In its current guise, getting around UK age verification has certainly been possible. Across the UK, gamers have used Death Stranding to create adult faces they can plug in to gain access, and streamers have used stills from their favorite TV shows. Most noticeably, though, many have flocked to VPN services.
VPN users can connect to servers worldwide, and make traffic appear to be coming from a country that it isn’t. When an adult website spots the UK IP address of someone looking to browse the website from the UK, it serves them the new age verification barrier.

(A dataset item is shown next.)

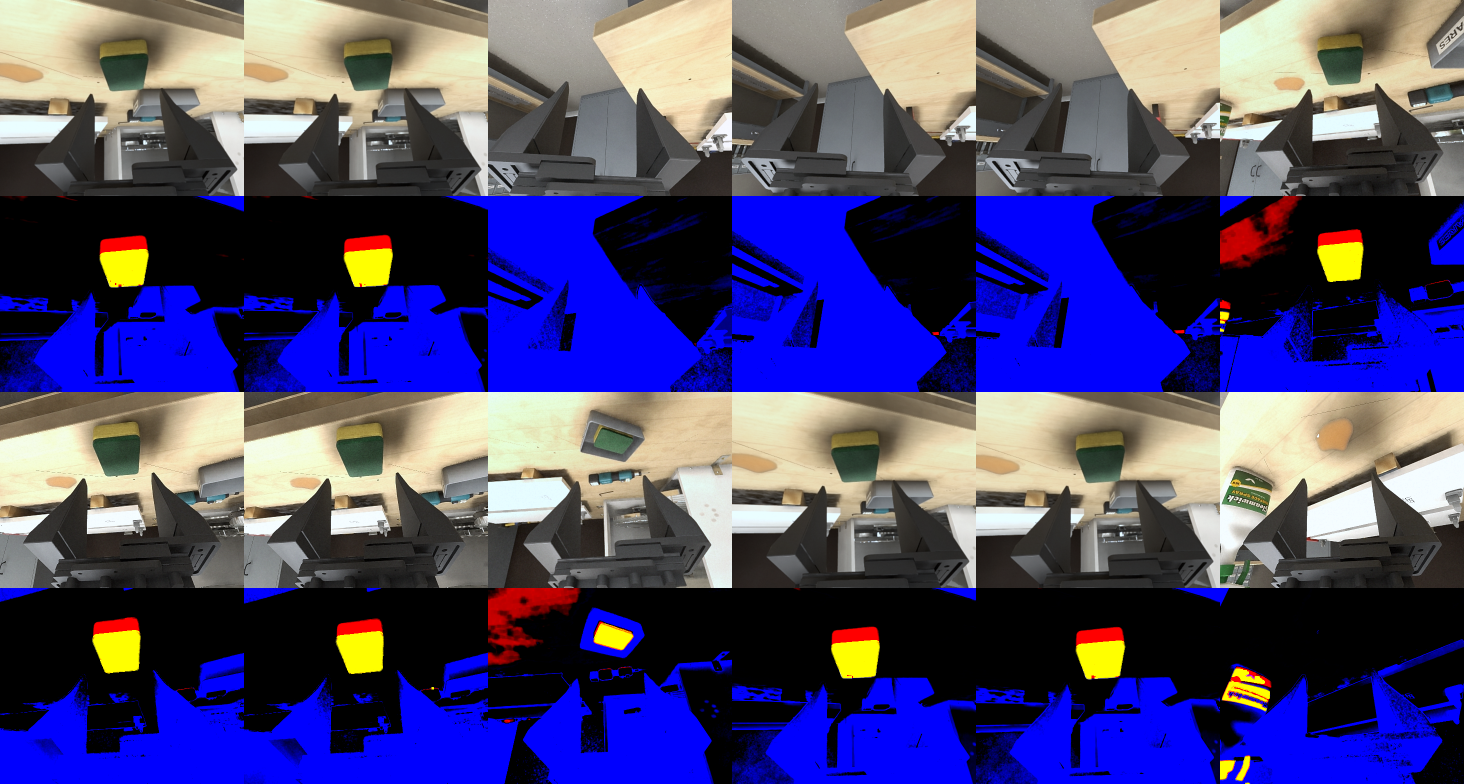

If, however, that UK visitor installs a VPN, they can connect to a server in another country first to make the adult website think they’re from a different nation where strict age verification isn’t required, and it will allow them to pass instead.
There are no age restrictions on downloading and using VPN apps for this purpose and, indeed, there are many free VPNs that do the job, if in a more limited way. That means children and adults alike can use them to get around any age checks without even having to pay.
As well as defeating the object of the Online Safety Act in one fell swoop, there’s a further risk, because there are thousands of VPNs available, and most of them are not safe to use.
The free VPNs are a particular problem. While some free VPNs, such as Proton VPN, PrivadoVPN Free, and Windscribe Free, are secure and offer no-logs policies you can trust, there are many that sell user data, or simply act to leave devices open to malicious attack. 2024 saw a massive surge in these kinds of dangerous free VPNs.
The UK government has said it has no plans to ban VPNs, so here it’s up to parents to make sure their children are blocked from downloading them.
What to do if you’re worried about your data
As it stands, we’d advise that people in the UK do not trust the current age verification systems where linking your browsing data to your ID feels too sensitive.
While the privacy and security credentials of the agencies involved are unknown, it doesn’t seem to be a risk worth taking.
If the sites and services you’re looking to access are places that advertise alcohol, or are mainstream social media sites, you may find it more acceptable to hand over some personal information.
But until that time, it’s a case of doing your own due diligence. Find out which age-verification third party a web service uses before you choose to use it, and decide for yourself based on its track record and its data-logging policies whether you feel it’s safe.
We look forward to Ofcom and the UK government taking a second look at age verification. Until that time, we’ll just have to accept the Online Safety Act as written.